In 1954, the Queen and Duke of Edinburgh were on a sixweek tour of New Zealand. On January 22, the royal couple were heading for a mayoral welcome in the Ashburton Domain and then three days rest and relaxation at Longbeach Estate.

When their royal motorcade exited the Rakaia Bridge, which had been decorated in sheaves of wheat and scarlet poppies, about 2000 people lining the highway hoped it would pause momentarily in the little Mid Canterbury town on the banks of the Rakaia River. They were not disappointed.

Near Meads Tearooms, today Harvey’s Bakehouse, the chauffeured vehicle stopped. The Queen wound down her rear window, when the wife of Rakaia vicar Stephen Parr lifted up five-year-old Heather and thrust her head through the open window. “I had a bunch of pink and white gladioli in my hand, and I came face to face with the most important woman in the world,” Heather said.

“I had been trained to say ‘These are for you, Your Majesty’, and I remembered the words.’’

Upon receiving the flowers, the Queen replied “Thank you dear, they’re lovely.”

Heather, daughter of Joy and Walter Ashford, who owned Ashfords Handicrafts in Rakaia, was dressed in a Ballantynes white embroidered dress with her hair plaited. After the royal meeting, she quickly became the envy of hundreds of other children who crowded around wanting to know what the Queen said.

Heather Guthrie.

“I can picture their faces. People couldn’t believe she spoke to me,” Heather said. “My parents wanted to know every detail.”

Heather remembered more than what the Queen said. She said the Queen had bare feet. This clashed with her idealised vision of Her Majesty, which was the Queen in her coronation regalia wearing an ermine robe.
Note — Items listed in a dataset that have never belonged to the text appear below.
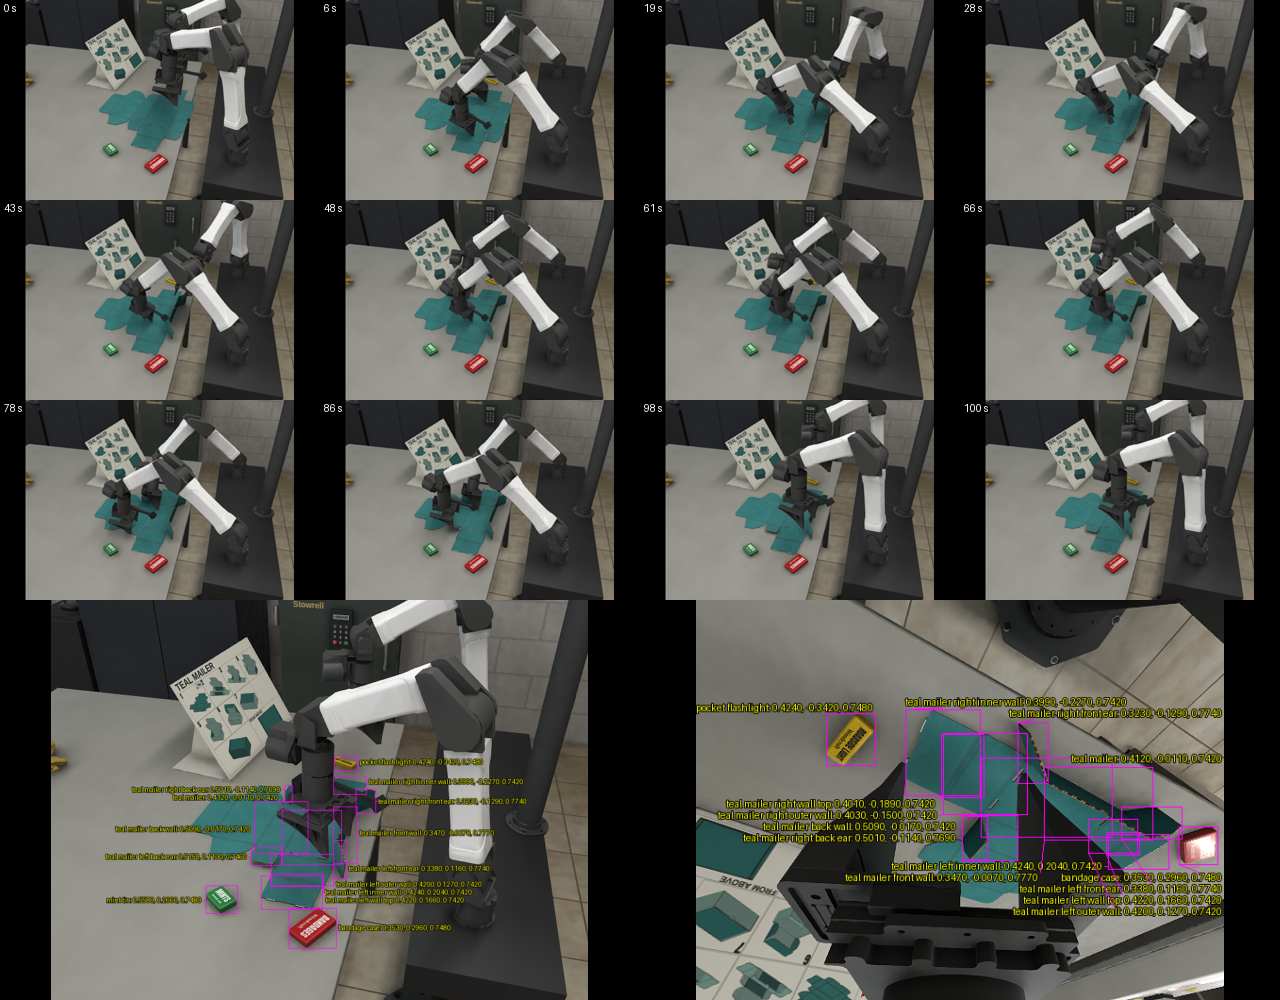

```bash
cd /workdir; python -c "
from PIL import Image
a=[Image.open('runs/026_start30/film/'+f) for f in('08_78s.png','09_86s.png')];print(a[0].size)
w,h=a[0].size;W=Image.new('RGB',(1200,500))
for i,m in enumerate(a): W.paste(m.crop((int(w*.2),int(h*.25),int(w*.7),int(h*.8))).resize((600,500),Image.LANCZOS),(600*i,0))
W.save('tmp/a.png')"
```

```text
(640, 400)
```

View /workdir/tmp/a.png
“She’s cast aside her openweave raffia shoes and they were lying on the floor of the car,” Heather said. “I was shocked at seeing her bare feet and thought ‘That’s not right’. When it was all over and everyone wanted to know the details, all I could say was ‘The Queen had bare feet!’’’

Heather, who now lives in Christchurch, is enjoying looking back all those years ago with the 70th anniversary of the royal visit this year.